Toshiba verkauft Teile seiner Flash-Speicher-Sparte

Sie soll zuerst in ein eigenständiges Unternehmen ausgelagert werden. Für bis zu 20 Prozent des neuen Unternehmens sucht Toshiba einen Käufer. Der Erlös soll Verluste der Kernenergie-Sparte Westinghouse ausgleichen.

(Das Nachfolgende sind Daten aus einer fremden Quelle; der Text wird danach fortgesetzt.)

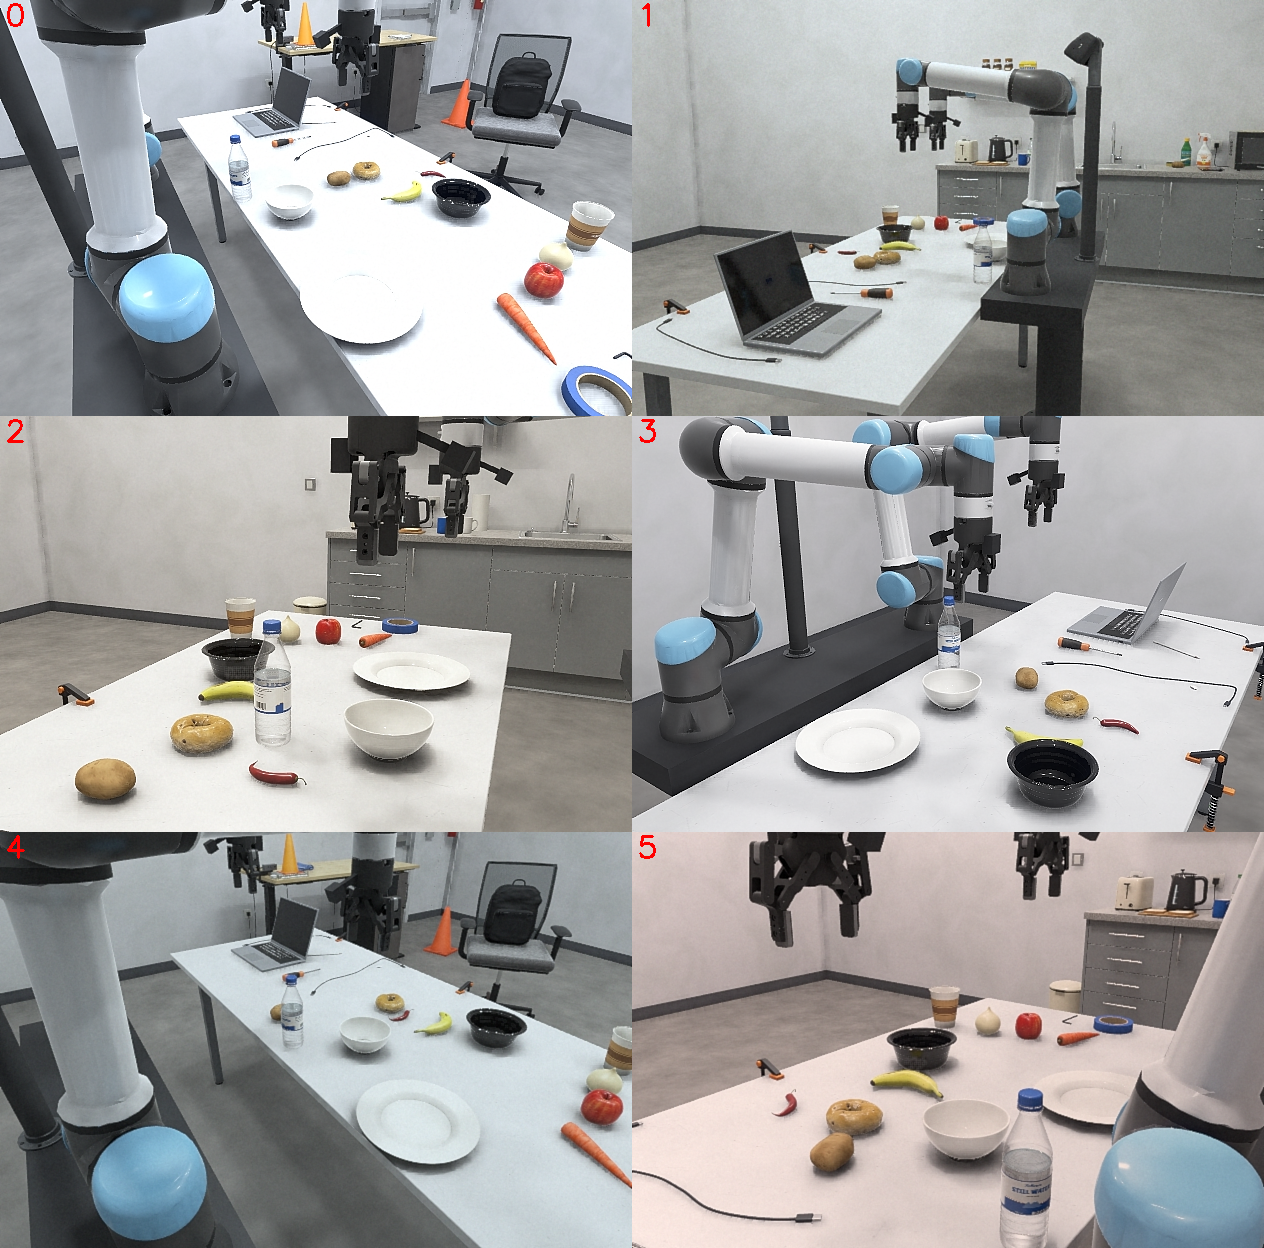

Toshiba hat die Abspaltung der Storage & Electronic Devices Solutions Group angekündigt (PDF). Der Geschäftsbereich ist unter anderem für Flash-basierte Speicherlösungen inklusive Solid State Drives verantwortlich. Zudem will Toshiba einen Minderheitsanteil an dem neuen Unternehmen verkaufen, um zu erwartende Verluste der Kernenergie-Sparte Westinghouse auszugleichen, die nach Unternehmensangaben im Bereich von mehreren Milliarden Dollar liegen könnten.

Toshiba (Bild: Toshiba)Die NAND-Flash-Fertigung für Speicherkarten und SSDs ist für den größten Teil von Toshibas operativem Gewinn verantwortlich. Das japanische Unternehmen ist zudem hinter Samsung der zweitgrößte Hersteller von NAND-Flash. Die Auslagerung in ein eigenständiges Unternehmen soll dem Speichergeschäft eine größere Flexibilität und mehr finanzielle Möglichkeiten bringen sowie Entscheidungsprozesse vereinfachen. Seinen Anlegern verspricht Toshiba zudem eine Steigerung des Werts der Toshiba-Gruppe.

Weitere Details zu der geplanten Abspaltung und dem Teilverkauf sollen Ende Februar bekanntgegeben werden. Der zu verkaufende Anteil soll aber nicht größer als 20 Prozent sein. Die Aktionäre sollen wiederum Ende März bei einer Hauptversammlung über die Pläne abstimmen. Die Abspaltung soll noch im laufenden Geschäftsjahr erfolgen, das am 31. März endet.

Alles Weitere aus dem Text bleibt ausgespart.